Luciana Achugar: danza uruguaya del primer mundo
La danza uruguaya se sigue afirmando a paso rápido, y la presentación de un doble programa que por estos días ocupa a la Zavala Muniz es una prueba contundente de eso. Se trata de un espectáculo en dos partes, que denominadas Un retorno al amor, super natural y necesario y Franny & Zooey dará hoy a las 21 hs su última función.
Concebidas y dirigidas pro Luciana Achugar, ambas coreografías tienen un pie en cada hemisferio. Nacidas en Nueva York, donde la artista reside, furaon ensayadas luego en Montevideo, para ser ofrecidas con un plantel de cinco de las mejores bailarinas de este medio: Andrea Arobba, Carolina Besuievsky, Florecia Martinelli, Paula Giuria y Tamara Cubas, a las que se suma en la segunda parte del programa, la propia coreógrafa y bailarina en escena.

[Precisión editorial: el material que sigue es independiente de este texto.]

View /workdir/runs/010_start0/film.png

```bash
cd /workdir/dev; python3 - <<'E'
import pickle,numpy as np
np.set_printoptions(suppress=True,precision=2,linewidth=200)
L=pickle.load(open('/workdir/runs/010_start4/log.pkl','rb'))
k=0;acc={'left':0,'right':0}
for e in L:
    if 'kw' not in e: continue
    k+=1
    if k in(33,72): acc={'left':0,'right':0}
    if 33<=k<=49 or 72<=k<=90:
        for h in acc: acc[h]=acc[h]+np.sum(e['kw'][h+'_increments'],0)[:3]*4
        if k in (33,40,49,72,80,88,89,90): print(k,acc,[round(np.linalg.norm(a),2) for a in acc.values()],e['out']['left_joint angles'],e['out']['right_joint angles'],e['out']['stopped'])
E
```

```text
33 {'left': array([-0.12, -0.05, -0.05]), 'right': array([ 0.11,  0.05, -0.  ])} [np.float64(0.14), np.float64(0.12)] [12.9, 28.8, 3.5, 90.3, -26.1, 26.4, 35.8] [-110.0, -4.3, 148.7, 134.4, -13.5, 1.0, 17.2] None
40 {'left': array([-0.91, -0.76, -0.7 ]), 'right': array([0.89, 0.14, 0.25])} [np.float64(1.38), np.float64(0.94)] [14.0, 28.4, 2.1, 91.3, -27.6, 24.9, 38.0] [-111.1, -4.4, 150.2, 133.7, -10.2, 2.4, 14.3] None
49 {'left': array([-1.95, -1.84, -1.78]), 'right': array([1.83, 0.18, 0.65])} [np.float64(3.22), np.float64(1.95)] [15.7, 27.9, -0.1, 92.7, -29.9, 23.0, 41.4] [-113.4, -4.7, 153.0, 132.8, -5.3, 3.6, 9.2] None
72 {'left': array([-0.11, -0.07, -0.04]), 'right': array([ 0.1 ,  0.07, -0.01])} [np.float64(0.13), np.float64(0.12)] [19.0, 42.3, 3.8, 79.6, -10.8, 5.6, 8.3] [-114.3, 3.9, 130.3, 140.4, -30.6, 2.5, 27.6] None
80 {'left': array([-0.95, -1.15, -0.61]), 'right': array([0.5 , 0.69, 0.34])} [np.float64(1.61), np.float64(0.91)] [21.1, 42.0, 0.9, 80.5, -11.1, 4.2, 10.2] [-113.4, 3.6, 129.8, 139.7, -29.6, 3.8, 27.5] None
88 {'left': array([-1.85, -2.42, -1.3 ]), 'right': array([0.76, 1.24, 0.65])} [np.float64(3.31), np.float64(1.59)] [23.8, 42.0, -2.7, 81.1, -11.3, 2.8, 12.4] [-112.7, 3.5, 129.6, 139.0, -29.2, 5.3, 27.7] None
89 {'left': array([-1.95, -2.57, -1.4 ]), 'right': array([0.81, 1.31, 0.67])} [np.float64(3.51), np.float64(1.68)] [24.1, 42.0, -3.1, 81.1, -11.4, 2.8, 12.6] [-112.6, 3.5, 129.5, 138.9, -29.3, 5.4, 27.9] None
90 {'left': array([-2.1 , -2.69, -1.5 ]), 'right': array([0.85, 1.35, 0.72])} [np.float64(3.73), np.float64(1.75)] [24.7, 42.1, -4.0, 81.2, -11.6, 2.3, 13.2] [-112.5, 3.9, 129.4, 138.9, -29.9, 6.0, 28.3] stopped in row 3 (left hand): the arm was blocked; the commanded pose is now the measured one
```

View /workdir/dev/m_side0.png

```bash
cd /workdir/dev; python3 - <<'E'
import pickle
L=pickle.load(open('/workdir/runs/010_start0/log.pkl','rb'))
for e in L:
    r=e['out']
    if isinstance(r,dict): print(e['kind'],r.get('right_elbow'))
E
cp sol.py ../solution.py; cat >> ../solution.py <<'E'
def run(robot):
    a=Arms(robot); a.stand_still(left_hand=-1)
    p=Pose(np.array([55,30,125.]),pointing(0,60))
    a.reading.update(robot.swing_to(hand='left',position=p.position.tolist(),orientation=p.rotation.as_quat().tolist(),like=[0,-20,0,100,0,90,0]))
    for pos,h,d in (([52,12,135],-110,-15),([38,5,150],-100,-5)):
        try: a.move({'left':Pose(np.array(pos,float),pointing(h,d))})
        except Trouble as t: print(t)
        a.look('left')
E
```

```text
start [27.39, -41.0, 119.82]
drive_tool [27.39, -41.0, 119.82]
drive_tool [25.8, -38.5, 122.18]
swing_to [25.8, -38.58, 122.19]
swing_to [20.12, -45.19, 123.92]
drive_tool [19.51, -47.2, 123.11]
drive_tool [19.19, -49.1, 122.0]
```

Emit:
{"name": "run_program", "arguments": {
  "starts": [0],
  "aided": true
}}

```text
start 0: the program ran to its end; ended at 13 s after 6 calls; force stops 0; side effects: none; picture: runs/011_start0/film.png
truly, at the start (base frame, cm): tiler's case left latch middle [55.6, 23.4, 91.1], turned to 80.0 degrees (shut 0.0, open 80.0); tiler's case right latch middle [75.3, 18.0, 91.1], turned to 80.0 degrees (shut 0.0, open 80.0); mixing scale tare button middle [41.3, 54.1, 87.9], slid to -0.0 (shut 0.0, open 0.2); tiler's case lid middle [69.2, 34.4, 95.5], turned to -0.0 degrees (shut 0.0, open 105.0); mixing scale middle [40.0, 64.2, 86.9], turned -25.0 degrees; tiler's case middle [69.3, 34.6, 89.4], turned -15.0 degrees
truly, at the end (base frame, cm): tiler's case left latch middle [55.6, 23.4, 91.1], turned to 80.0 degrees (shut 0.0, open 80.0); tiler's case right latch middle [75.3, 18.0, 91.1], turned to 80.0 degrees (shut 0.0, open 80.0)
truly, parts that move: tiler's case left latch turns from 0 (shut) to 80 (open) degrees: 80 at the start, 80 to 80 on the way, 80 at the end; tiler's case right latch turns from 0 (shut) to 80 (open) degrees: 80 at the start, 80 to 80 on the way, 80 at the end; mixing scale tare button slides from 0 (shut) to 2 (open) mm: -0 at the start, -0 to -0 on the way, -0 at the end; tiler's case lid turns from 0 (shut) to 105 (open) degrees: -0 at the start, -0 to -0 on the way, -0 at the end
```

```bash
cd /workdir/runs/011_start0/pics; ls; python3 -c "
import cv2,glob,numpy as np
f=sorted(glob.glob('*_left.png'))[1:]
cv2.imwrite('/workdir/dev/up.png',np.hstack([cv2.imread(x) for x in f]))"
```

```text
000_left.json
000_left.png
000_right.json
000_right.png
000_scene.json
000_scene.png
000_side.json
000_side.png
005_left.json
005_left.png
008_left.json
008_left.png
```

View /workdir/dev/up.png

Las dos coreografías en cuestión son bien distintas, y juntas marcan unhito en la escena montevideana del presente. La primera surgió en una galería de arte, y conserva de ese origen un vínculo con la pintura, que las cinco intérpretes sacan de los bolsillos de sus túnicas y esparcen sobre dos paredes en ángulo, como manchas de sangre que dejan una huella. Sin embargo, el tema de la violencia y la represión se expresan en la obra no sólo a través de símbolos, sino por medio de un trabajo corporal que llega directo al espectador.
Es que la energía física y el concepto van juntos en estos dos trabajos, qeu cada bailarina de alguna manera adapta a su personalidad artística, a su sensualidad, a su manera de ser. La segunda coreografía conserva algunos elementos y agrega otros, entre estos últimos la proyección de los propios ensayos de la obra, que dialogan con lo que está sucediendo en vivo.
En la pantalla, dos gatos comparten la sala de ensayo con la artista, que termina buscando en ellos la naturalidad de los movimientos, la expresividad, la comodidad con el propio cuerpo. La inclusión del desnudo en la obra de Achugar es tan impactante como brutal y sofisticada a la vez. Un verdadero manifiesto por crear vínculos con mayor grado de humanidad.
Las coreografías, todas de gran intensidad, tiene por contrapartida como un guiño teatral, elemento que la propia directora subrayó en el debate que tuvo lugar a continuación del espectáculo en la función del pasado jueves. En ese sentido, lo doloroso de los temas tratados en escena encuentra siempre un contrapeso.
El escenario mayor del Solis presentó para el final del año una serie de grandes trabajos de danza, entre los que sobresalió el Grupo Corpo, de Brasil, con un espectacular despliegue de técnica, creatividad y sentido visual. En un código diferente, y desde una concepción más de cámara, las dos coreografías de Achugar y su realización a cargo de las cinco destacadas bailarinas, demostró que cada vez es menor la distancia entre la danza nacional y la extranjera.